A tune played on the radio. He did not know, or even particularly care, what song it was; some unknown, run-of-the-mill pop, probably, straining blandly from the car radio, bouncing off the upholstery just like those traffic lights reflecting off the wet street.
He could feel his frustration stiffly in his shoulders, and Jenna had ignored all his calls ever since he had to cancel their anniversary date three days ago due to work. There was absolutely nothing to do after hours in this godforsaken suburb where he was filming and getting ordered around like a nobody. It was a very typical day, in a very typical, boring suburb lost somewhere – who knows where, and who cared? – in America.
The traffic light shifted, and he revved lazily forward.
The young man she had felt, miles away, was coming in. He was frustrated, and not particularly thinking very much; nothing would lure him better than the promise of a quick fuck. At least today wouldn't be totally uneventful, and those days were long past when she could pick and choose.

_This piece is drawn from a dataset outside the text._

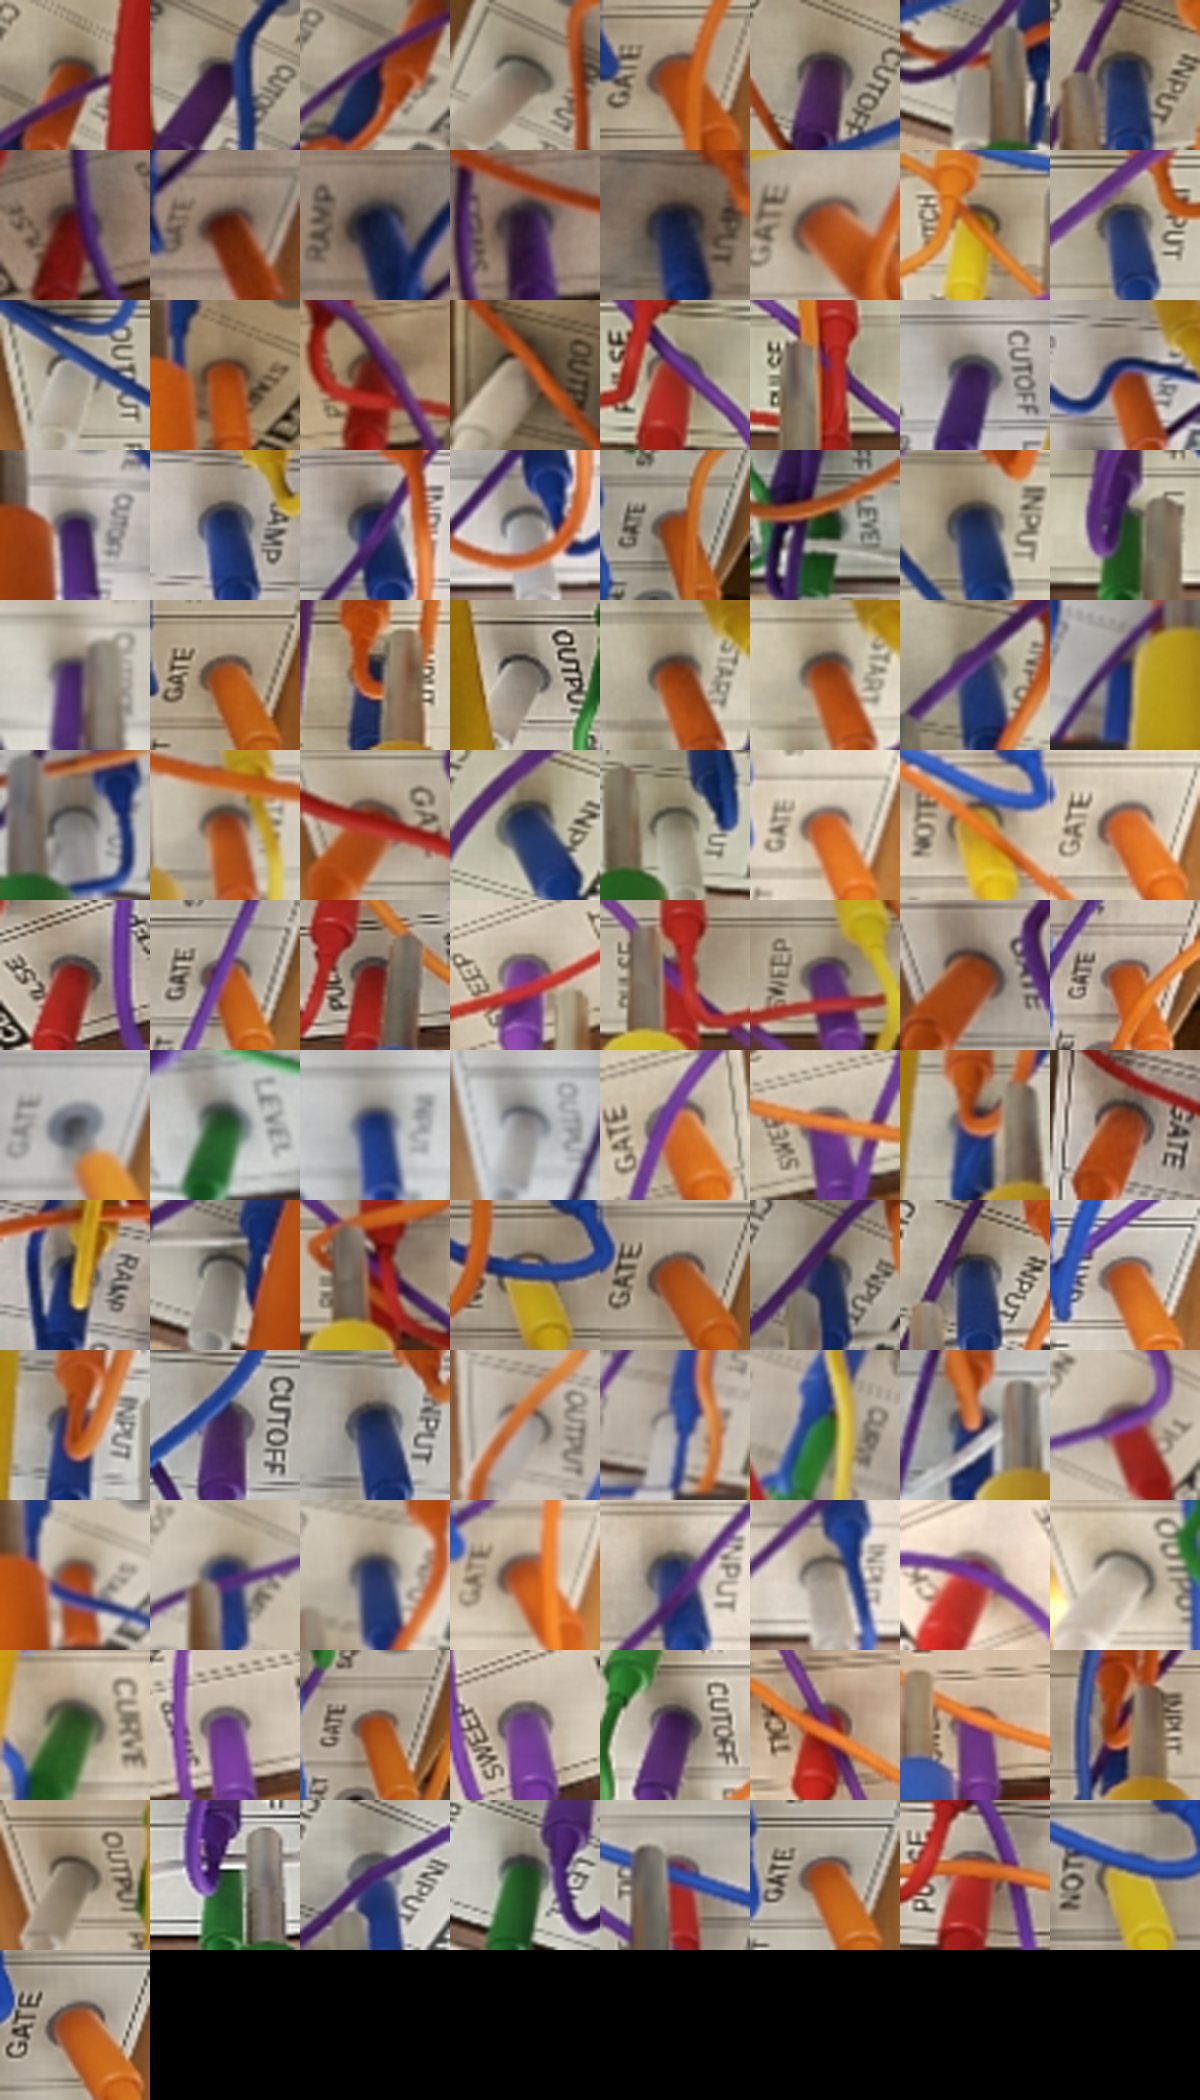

She pulled slightly at her garment, which presented itself, now, as a flimsy knotted yellow blouse. Tugging again, her dress was complete; yellow blouse, paired with equally trashy shorts. She could feel his car turning in, soon. Calmly, she turns away to look nonchalantly at the peeling wall of the motel nearby.
On a whim he pulled into an alley dim with twilight calm; Sunset Way, he never knew this road existed, and he slowed to look around. The headlamps flickered past a tall figure, tossing a momentary, amber silhouette on a building behind. His breath caught, for a moment – a woman, her height almost statuesque.
She turned to look for the source of light and caught his eyes, blood-red lips curving lightly. A hooker, obviously, so he rolled down his window as he coasted gently to a stop. Perhaps his day wouldn't be that bad.
The usual platitudes, and a well-timed smile or two, and she was in the front seat of his car, more phrases falling out of her lips like a Black Widow spider reeling her prey in. His mind focussed almost entirely on driving into the cheap motel as quickly as he could.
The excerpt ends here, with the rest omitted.